Sin embargo, en Cádiar y otras aldeas la Navidad se celebraba al viejo
estilo, con bailes que tenían lugar en el ático de las casas, al anochecer. Se
encendían fuegos y los grupos de chicos y chicas asaban castañas y tocaban la
zambomba y, después, bailaban y cantaban formando círculos, cogidos de la mano.

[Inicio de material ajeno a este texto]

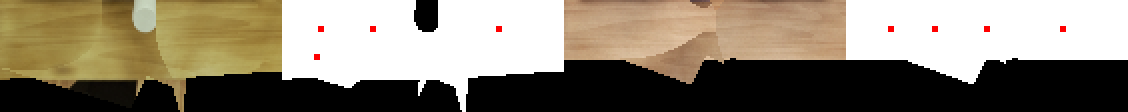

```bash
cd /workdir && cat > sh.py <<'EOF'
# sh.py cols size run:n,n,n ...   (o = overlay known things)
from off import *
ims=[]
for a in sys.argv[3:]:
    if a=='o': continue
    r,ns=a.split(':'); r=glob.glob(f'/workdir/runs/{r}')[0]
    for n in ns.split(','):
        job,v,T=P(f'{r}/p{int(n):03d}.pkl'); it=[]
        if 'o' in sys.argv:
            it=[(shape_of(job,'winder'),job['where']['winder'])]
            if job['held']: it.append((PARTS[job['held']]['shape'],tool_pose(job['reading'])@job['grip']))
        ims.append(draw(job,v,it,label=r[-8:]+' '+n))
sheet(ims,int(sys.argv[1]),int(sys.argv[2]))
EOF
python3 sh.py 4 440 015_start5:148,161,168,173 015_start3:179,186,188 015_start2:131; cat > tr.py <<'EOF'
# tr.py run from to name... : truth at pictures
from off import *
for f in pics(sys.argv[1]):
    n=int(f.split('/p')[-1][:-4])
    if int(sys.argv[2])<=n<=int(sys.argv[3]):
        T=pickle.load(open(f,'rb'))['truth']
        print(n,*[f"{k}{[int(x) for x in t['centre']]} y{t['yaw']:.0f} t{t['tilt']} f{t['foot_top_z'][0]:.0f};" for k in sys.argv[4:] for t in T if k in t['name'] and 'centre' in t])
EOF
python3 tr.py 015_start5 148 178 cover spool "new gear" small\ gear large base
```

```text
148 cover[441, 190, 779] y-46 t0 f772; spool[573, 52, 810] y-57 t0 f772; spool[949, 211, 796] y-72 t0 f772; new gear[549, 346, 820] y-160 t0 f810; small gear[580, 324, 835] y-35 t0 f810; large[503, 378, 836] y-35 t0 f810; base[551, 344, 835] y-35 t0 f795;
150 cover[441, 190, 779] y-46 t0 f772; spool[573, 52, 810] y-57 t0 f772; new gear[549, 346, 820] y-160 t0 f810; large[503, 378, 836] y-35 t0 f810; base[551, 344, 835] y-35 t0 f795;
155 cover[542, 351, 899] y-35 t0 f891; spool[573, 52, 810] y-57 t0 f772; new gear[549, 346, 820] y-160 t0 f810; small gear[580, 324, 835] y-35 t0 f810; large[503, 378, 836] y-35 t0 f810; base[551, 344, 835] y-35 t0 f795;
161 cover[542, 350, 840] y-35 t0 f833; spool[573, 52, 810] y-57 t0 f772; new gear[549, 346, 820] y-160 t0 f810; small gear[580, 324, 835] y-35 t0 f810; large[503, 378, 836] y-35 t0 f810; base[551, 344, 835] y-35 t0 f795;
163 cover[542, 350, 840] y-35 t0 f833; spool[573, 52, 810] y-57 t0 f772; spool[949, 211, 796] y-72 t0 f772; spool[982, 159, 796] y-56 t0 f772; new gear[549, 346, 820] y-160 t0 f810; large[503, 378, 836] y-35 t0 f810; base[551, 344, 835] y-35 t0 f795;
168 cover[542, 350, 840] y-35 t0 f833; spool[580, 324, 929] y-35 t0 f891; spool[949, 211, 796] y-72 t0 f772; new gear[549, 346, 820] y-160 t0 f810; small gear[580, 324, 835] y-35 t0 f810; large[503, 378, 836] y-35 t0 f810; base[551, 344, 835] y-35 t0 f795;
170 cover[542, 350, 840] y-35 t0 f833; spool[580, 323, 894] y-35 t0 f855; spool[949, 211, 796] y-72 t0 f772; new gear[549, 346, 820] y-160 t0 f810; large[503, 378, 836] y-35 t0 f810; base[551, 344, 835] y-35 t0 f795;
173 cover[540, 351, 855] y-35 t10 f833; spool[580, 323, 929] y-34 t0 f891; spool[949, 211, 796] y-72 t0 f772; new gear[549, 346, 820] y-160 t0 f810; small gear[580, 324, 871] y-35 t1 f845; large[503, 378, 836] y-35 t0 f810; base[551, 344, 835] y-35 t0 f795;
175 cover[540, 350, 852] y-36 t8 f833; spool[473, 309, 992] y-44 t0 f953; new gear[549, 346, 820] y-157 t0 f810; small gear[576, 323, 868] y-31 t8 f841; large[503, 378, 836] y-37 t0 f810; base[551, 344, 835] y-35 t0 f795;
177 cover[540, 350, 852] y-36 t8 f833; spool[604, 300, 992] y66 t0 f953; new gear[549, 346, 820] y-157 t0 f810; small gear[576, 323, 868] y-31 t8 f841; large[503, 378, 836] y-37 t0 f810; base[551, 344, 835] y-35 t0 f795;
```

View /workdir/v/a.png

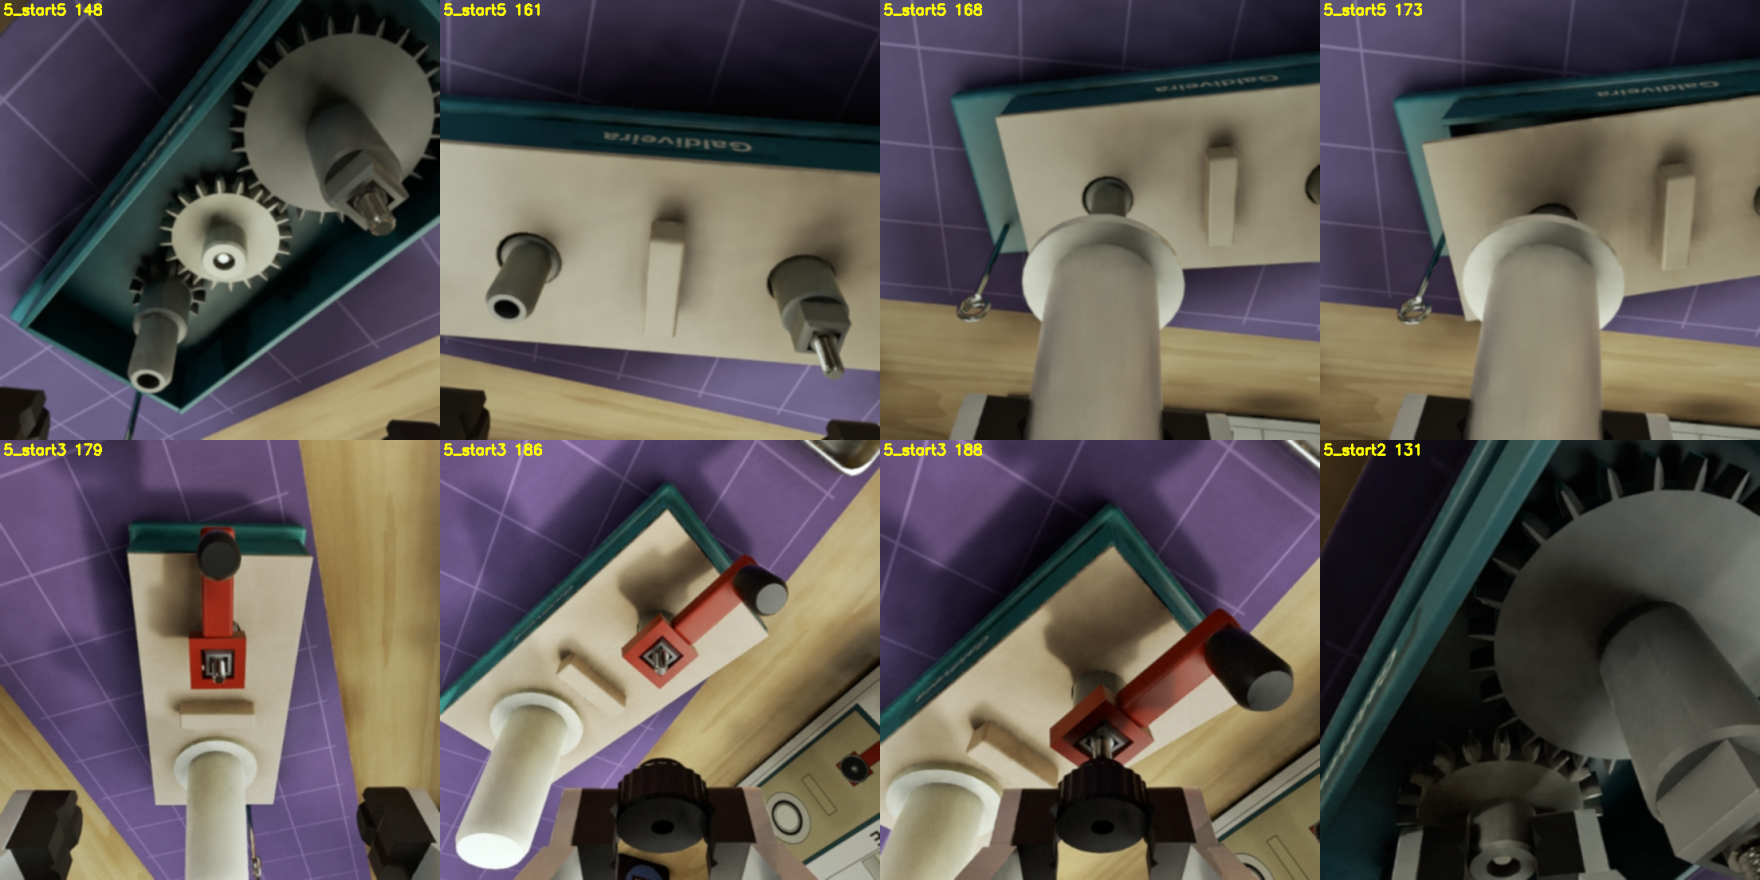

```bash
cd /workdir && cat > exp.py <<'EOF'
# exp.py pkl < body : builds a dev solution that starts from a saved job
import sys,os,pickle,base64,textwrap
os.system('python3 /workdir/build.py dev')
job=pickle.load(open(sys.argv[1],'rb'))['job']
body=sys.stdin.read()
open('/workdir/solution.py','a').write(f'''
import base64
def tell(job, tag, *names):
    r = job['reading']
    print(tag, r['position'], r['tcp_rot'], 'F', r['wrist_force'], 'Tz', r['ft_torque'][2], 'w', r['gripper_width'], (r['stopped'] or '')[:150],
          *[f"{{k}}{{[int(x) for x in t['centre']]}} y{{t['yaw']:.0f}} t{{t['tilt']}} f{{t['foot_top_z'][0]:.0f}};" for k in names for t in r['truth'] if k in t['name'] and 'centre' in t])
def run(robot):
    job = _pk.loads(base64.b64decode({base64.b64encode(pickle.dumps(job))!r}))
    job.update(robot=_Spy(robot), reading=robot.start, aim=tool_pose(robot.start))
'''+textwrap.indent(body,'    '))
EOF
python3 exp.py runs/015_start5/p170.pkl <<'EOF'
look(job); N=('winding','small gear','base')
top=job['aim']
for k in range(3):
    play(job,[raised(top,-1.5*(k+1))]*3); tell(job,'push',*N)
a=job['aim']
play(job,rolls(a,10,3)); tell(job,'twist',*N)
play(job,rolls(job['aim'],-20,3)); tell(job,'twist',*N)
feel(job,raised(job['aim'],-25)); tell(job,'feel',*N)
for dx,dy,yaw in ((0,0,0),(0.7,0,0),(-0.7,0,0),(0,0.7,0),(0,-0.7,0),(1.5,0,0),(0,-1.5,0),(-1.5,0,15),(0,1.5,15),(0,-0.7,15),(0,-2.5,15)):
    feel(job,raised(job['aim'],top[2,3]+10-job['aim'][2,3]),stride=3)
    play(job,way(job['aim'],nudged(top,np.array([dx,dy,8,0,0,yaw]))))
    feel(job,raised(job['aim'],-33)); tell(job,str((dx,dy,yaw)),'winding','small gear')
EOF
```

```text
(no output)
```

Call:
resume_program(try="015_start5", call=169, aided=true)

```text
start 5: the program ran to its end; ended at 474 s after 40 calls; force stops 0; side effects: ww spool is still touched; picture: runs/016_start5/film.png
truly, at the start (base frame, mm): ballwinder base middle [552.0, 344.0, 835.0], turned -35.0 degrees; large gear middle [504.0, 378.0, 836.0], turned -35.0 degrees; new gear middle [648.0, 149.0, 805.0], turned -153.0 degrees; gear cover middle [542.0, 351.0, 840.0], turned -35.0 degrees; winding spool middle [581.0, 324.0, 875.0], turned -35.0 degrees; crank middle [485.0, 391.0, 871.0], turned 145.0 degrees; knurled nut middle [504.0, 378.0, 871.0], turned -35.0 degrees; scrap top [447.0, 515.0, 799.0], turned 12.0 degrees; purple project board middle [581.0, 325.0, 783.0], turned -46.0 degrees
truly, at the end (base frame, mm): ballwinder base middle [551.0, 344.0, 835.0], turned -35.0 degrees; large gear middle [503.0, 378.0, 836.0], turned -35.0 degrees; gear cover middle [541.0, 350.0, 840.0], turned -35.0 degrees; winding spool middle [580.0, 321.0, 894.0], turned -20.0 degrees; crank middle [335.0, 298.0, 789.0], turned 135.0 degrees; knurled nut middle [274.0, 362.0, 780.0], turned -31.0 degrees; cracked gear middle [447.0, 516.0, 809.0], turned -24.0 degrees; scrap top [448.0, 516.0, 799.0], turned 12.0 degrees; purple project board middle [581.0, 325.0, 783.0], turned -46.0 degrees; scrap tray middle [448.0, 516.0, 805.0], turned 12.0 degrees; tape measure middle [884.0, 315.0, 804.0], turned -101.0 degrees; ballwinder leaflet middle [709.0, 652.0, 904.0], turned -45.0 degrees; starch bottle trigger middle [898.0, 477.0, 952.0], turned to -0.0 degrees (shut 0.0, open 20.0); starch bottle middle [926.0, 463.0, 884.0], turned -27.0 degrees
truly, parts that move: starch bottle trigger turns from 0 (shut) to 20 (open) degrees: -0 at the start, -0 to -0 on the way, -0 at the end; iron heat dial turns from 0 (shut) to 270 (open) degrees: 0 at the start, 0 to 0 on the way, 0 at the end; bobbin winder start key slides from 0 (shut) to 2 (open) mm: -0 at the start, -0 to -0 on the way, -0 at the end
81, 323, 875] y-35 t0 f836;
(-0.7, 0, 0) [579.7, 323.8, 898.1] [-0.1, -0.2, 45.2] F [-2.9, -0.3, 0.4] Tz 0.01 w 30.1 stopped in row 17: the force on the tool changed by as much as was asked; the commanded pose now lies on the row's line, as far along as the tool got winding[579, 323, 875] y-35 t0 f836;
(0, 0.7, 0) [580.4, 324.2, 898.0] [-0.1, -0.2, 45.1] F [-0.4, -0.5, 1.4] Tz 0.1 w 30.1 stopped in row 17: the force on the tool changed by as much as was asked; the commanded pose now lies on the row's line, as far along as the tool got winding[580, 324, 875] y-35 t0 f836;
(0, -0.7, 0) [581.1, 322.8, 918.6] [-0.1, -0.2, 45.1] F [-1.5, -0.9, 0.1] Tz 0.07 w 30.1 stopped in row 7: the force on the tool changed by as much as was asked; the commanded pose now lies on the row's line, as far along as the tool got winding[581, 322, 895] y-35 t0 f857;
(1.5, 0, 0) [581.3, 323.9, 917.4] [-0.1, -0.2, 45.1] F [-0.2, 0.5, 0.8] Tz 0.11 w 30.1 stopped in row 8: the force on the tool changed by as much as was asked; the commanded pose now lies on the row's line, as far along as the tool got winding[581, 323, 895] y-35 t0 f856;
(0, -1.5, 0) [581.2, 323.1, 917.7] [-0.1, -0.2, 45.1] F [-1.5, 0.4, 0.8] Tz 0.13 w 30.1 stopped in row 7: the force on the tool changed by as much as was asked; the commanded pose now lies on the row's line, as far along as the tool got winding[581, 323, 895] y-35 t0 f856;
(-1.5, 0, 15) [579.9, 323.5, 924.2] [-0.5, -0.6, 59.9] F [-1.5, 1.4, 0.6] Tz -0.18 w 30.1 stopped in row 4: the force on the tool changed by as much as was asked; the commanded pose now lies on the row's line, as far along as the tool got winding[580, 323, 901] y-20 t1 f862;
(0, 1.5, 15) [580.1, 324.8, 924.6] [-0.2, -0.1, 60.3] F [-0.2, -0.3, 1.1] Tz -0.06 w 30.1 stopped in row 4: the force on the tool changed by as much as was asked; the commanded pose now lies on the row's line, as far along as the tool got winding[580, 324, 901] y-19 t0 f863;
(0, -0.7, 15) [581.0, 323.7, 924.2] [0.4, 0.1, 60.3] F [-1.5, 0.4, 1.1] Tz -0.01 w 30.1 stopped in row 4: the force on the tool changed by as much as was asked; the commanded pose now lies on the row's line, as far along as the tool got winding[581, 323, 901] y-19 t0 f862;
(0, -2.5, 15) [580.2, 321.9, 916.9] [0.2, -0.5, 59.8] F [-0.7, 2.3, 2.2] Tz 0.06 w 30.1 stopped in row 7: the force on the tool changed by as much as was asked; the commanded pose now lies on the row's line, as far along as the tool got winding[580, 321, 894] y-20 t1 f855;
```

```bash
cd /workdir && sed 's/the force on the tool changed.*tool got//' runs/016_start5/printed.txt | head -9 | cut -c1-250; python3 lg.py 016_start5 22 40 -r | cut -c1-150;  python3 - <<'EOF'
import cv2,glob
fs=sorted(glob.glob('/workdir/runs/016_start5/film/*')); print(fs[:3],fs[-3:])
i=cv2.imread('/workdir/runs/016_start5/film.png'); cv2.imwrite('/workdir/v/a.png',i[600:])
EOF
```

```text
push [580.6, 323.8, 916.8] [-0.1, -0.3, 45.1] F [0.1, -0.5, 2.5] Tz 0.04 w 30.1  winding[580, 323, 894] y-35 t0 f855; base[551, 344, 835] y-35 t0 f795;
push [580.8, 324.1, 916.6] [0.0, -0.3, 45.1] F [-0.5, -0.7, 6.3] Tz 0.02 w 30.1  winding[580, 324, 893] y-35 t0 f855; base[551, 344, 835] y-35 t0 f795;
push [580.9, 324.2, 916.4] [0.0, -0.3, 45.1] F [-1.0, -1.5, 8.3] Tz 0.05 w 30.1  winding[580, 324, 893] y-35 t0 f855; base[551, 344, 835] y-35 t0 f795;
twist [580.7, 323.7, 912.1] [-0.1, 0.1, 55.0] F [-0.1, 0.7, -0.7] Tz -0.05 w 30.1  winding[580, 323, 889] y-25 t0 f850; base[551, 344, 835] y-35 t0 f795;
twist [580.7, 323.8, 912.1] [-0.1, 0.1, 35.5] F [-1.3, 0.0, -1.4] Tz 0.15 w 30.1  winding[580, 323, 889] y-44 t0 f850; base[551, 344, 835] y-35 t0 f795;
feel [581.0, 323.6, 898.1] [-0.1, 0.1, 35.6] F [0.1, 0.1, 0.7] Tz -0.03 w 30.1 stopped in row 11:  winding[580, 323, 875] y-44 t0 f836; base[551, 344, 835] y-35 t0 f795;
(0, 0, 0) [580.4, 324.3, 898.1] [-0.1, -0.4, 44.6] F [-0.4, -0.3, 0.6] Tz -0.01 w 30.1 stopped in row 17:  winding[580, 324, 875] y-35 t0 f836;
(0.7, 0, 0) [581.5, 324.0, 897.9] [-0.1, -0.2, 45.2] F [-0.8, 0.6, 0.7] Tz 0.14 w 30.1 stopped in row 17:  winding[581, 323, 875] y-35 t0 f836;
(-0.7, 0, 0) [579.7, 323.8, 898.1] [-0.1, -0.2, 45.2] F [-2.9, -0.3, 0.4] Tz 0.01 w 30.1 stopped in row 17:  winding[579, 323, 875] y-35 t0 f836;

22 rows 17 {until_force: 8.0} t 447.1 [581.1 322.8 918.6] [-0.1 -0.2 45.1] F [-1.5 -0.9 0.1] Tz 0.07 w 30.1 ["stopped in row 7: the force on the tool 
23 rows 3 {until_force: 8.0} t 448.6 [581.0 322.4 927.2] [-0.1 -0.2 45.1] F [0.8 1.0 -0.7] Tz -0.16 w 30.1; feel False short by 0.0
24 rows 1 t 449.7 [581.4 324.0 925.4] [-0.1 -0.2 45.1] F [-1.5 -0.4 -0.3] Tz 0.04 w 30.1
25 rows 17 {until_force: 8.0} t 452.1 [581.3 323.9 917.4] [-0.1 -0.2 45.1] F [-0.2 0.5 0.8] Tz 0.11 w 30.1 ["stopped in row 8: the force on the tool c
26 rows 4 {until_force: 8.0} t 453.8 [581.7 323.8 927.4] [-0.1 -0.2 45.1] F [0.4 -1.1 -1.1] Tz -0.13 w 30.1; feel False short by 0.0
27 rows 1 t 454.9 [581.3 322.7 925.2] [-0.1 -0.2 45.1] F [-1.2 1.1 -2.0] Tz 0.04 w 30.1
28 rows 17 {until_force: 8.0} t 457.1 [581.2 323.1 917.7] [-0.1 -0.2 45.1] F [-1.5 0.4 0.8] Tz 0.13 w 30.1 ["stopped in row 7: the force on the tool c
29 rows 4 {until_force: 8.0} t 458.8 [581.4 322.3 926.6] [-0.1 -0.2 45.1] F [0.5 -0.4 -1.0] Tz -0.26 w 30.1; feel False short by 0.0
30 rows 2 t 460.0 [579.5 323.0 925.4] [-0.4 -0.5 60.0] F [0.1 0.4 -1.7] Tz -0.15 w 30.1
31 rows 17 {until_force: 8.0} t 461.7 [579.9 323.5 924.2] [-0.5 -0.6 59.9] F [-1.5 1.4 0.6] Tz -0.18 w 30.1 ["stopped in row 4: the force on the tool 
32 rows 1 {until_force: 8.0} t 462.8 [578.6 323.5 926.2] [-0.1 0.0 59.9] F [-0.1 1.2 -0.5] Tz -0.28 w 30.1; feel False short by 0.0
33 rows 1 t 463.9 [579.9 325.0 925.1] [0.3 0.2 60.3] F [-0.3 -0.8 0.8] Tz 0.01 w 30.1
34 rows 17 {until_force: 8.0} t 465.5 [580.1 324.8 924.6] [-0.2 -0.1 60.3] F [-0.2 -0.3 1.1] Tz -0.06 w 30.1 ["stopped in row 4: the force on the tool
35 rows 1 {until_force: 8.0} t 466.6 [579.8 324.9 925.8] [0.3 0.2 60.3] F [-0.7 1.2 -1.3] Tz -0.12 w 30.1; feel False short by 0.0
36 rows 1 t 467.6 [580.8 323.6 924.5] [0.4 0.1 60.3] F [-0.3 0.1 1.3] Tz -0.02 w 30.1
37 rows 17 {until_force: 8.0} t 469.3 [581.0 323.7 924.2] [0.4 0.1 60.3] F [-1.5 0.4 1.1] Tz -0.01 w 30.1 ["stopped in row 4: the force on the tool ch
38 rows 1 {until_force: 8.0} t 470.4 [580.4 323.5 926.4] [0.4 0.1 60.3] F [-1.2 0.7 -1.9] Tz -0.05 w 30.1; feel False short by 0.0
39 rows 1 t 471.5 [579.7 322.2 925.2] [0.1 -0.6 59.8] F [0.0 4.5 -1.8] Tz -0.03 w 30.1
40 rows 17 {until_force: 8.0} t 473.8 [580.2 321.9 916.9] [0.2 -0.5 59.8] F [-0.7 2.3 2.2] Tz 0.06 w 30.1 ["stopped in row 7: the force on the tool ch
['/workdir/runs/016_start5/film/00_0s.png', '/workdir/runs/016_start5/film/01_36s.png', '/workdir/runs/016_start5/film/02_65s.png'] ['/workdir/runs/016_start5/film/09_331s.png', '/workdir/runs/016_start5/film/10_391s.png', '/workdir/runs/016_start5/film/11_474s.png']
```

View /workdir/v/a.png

Estos bailes eran conocidos como remelilos
o remolinos. Se volvían a reunir
en la fiesta de la Purificación de la Virgen, el dos de febrero, en la que se
comían rosetas o granos de maíz
tostados, y esto se prolongaba, en las noches en que hacía buen tiempo, hasta
el carnaval. Hubo una época en que también en Yegen se hacían estos bailes,
pero se interrumpieron porque se opinaba que resultaban peligrosos para los
áticos.
Las semanas de la Navidad eran siempre hermosas y soleadas. Las violetas
florecían en los bancales, así como una pequeña planta blanca parecida al
carraspique. El viento permanecía en calma, como siempre. Después, las mujeres
se iban a los bosques de olivos a recoger la última cosecha del año, y poco
tiempo después comenzaban los vientos y las lluvias, que marcaban nuestro
invierno de dos meses. En las calles que corrían por debajo de mi casa florecía
la hiedra, y su olor llegaba hasta mí cada vez que salía a tomar el sol.